Cuba Is Literally in the Dark
Many Cubans heard about the indictment while dealing with rolling blackouts.
According to the New York Times, word of the Castro charges is spreading slowly across the island because Cuba's energy sector has effectively collapsed. Daily blackouts, food shortages, and medicine shortages are widespread across the island.
Cubans are divided on the indictment's legitimacy, the Times reports, but the hope for anything that might ease their daily suffering is widespread.
The people this ostensibly benefits — ordinary Cubans — are finding out about it between power outages, hungry, with no medicine. The pressure campaign is real. So is the humanitarian cost of it.
Most mainstream coverage is focusing on whether the indictment will "work" as a geopolitical tool. Few outlets are leading with the fact that regular Cuban people are absorbing the pain of the US blockade right now.
What the Mainstream Coverage Is Getting Wrong
CNN, NPR, NBC News, and the Washington Post are all treating this primarily as a Trump political story — how it fits into his Cuba pressure campaign, what it means for diplomatic relations.
That framing isn't wrong. But it's incomplete.
The indictment of a 94-year-old man who hasn't held real power since 2018 doesn't topple a regime. The Cuban government called the charges a "despicable and infamous act of political provocation," per CNN. Cuba's current president Miguel Díaz-Canel is still running the country. The regime's apparatus is still intact.
Blanche can say it's not a show indictment all he wants.

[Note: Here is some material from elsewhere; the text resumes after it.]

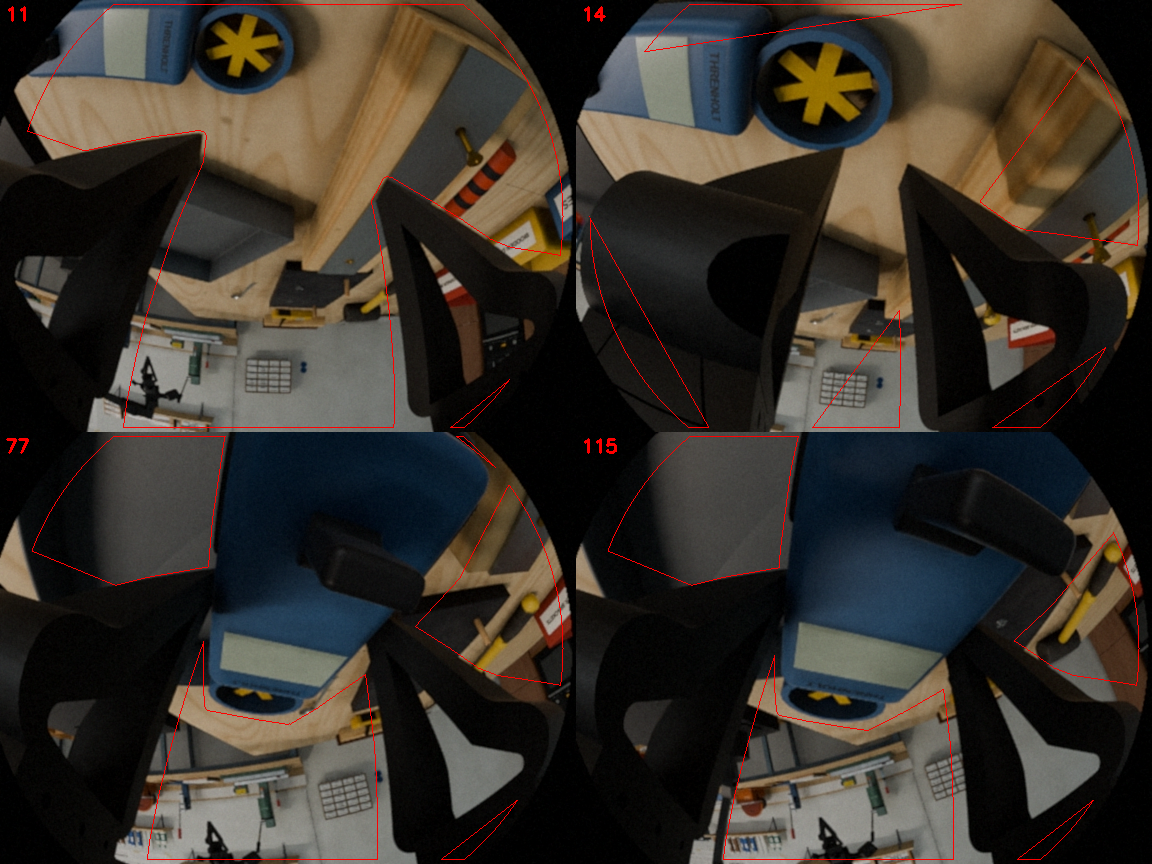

Until someone actually answers for the 1996 shootdown in a US courtroom, it functionally is — unless Washington follows through on the extraction threat. Which would start an entirely different kind of crisis.
What Happens Next
The Castro indictment isn't over — it's escalating. China is now publicly in the mix. The US is making barely-veiled extraction threats. Cuba's population is suffering through blackouts while this plays out above their heads.
Four Americans were killed in 1996. Their families deserve justice. That's legitimate.
But justice and geopolitical strategy aren't always the same thing. Right now, Washington is using both arguments simultaneously — and the people in the crossfire aren't in Miami. They're in Havana, waiting for the lights to come back on.